Gunmen kidnap five policemen as clashes erupt in Iraq

May 18, 2013 06:41 pm | Updated November 16, 2021 08:20 pm IST - Ramadi

Iraqis gather at the scene of a bomb attack in Baqouba, northeast of Baghdad, Iraq, on May 17, 2013, that killed dozens of people at a Sunni mosque as worshippers were emerging from Friday prayers.

Iraqis gather at the scene of a bomb attack in Baqouba, northeast of Baghdad, Iraq, on May 17, 2013, that killed dozens of people at a Sunni mosque as worshippers were emerging from Friday prayers.

Armed tribesmen clashed with Iraqi troops on Saturday in the Sunni-dominated province of Anbar, where gunmen kidnapped five policemen, security officials said.

The policemen were abducted on Saturday while on their way to a police station about 160 km east of Ramadi.

Ramadi is the main city in the province, which has been a focal point for anti-government protests that began in December against the Shiite-led Government.

In the Abu Risha area north of Ramadi, clashes erupted when troops sought to enter the area. Troops withdrew after three hours of gunfire, during which two tribesmen were killed.

A member of the Abu Risha tribe is accused in the killings of five soldiers in April.
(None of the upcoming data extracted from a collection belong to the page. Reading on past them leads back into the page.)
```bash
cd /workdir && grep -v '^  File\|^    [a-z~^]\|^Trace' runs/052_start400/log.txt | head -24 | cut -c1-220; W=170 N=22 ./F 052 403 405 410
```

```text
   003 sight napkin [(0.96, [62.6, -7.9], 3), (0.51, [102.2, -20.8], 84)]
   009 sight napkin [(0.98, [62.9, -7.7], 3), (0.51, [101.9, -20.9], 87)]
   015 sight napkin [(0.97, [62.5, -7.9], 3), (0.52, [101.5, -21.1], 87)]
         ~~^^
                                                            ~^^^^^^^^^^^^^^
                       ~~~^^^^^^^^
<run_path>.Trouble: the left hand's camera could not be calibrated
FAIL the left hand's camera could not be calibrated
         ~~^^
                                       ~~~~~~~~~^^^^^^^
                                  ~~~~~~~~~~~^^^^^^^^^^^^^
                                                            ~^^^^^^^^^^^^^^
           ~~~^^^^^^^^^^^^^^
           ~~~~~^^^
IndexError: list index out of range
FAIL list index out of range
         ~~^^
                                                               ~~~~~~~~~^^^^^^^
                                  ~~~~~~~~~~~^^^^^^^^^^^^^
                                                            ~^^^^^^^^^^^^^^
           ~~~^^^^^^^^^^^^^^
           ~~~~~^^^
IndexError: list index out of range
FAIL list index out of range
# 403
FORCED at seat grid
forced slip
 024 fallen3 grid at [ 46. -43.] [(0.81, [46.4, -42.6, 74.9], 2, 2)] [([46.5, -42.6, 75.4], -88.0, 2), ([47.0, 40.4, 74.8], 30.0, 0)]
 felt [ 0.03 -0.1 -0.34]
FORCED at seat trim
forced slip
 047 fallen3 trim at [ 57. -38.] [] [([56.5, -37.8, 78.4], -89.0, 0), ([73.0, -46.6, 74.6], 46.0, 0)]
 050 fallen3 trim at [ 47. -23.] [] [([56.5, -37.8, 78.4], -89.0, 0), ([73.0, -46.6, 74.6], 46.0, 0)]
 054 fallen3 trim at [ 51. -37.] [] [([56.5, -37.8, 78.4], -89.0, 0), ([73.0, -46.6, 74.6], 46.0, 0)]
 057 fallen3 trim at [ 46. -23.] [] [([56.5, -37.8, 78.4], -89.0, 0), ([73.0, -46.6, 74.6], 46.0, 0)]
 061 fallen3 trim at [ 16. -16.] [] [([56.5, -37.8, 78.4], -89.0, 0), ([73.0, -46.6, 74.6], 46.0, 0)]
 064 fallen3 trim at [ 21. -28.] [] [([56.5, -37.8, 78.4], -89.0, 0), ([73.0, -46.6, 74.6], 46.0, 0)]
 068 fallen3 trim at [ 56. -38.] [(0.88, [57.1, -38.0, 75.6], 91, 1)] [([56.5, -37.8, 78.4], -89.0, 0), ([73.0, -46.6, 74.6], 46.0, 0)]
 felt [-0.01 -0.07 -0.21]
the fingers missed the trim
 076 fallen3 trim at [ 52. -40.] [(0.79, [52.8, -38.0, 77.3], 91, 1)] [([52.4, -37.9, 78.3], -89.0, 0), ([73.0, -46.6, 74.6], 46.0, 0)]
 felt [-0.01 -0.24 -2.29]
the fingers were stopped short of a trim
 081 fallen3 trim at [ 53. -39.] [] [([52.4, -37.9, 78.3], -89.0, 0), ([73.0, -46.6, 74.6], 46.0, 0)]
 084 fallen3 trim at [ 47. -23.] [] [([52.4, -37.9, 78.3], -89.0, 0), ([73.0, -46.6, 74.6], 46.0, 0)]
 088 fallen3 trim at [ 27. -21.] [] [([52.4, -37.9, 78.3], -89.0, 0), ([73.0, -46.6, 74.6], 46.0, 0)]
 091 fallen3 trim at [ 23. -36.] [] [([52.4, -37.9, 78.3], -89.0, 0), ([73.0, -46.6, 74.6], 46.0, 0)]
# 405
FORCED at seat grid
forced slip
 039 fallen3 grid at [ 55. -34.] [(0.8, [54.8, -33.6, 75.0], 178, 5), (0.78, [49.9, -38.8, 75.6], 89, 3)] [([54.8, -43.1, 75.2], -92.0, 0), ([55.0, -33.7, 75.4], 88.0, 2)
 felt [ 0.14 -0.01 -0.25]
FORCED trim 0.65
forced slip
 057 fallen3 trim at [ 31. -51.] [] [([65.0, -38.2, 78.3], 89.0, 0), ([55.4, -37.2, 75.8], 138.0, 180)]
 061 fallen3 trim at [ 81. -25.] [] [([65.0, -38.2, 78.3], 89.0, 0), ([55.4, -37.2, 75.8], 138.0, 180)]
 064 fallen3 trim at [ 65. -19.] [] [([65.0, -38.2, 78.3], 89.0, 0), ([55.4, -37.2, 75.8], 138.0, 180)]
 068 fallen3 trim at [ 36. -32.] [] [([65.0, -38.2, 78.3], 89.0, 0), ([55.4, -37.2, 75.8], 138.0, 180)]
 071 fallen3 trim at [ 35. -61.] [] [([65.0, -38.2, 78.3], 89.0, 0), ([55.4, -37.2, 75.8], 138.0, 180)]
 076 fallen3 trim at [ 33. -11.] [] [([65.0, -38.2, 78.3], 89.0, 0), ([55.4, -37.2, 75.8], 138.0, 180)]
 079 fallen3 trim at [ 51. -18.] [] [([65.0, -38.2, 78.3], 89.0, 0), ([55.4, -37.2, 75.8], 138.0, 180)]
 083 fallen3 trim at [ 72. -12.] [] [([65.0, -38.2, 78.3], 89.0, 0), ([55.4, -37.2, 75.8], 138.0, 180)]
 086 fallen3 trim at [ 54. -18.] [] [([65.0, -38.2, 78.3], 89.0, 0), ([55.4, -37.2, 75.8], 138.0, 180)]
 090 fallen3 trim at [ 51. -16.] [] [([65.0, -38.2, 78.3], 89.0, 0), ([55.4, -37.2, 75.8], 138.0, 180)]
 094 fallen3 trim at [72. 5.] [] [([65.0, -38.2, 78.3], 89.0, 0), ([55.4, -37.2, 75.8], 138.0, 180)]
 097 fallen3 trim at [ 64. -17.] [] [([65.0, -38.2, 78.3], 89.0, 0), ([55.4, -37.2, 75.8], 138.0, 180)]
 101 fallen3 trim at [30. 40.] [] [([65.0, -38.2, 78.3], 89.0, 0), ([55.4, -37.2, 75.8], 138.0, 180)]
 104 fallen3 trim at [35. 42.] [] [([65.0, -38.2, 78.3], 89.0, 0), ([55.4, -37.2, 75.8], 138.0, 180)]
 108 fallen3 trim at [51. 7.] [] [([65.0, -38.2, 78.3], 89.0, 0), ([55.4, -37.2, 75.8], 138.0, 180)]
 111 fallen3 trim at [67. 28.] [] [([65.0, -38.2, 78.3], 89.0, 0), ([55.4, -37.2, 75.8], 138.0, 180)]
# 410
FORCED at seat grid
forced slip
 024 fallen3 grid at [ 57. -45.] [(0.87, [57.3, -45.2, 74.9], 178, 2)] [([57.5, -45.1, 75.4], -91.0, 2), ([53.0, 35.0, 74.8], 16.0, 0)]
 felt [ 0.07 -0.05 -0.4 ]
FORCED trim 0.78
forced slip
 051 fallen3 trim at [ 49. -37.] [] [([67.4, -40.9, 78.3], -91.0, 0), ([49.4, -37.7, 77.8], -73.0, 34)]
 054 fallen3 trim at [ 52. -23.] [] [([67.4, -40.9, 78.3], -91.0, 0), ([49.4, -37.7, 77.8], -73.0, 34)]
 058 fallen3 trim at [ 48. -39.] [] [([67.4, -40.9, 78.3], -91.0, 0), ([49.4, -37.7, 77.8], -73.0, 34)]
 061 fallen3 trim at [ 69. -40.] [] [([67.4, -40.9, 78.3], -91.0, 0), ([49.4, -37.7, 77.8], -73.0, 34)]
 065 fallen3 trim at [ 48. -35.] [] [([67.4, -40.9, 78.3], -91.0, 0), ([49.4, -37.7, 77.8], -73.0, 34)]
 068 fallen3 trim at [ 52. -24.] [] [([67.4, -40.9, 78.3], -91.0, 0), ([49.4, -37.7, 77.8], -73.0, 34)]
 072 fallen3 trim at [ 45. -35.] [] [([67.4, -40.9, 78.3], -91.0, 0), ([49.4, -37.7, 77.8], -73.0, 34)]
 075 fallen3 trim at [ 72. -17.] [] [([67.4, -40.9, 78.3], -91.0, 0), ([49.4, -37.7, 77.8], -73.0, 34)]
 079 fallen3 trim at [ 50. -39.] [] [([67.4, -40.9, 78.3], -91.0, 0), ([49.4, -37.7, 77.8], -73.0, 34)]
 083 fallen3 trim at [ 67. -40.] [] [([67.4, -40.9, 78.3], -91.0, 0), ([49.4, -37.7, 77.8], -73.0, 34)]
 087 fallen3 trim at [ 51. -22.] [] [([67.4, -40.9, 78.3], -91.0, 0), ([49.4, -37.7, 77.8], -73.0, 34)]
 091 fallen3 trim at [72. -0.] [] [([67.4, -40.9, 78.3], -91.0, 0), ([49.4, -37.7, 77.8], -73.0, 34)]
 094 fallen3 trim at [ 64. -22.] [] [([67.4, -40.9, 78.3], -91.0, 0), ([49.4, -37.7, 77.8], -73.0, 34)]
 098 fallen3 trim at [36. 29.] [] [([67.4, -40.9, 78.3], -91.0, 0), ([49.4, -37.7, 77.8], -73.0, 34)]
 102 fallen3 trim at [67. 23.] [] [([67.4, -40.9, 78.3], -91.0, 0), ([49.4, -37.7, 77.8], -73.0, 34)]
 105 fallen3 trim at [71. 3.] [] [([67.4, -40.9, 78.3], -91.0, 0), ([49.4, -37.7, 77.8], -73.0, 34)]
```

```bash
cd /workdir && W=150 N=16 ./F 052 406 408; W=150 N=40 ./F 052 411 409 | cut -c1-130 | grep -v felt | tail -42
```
The soldiers were killed near a protest camp a few days after about 53 people were killed and 110 injured in clashes that followed the army’s crackdown on Sunni protesters in the town of Heweja, near the oil-producing northern city of Kirkuk.

The clampdown further infuriated Iraq’s Sunni minority, which has held protests demanding that Prime Minister Nuri al-Maliki repeal laws they claimed target Sunnis.

On Friday, a series of bombings killed at least 90 people and wounded more than 180 in Iraq.

A rise in attacks in recent months has stoked fears of a return to the kind of sectarian violence that drove Iraq to the brink of civil war in 2006 and 2007.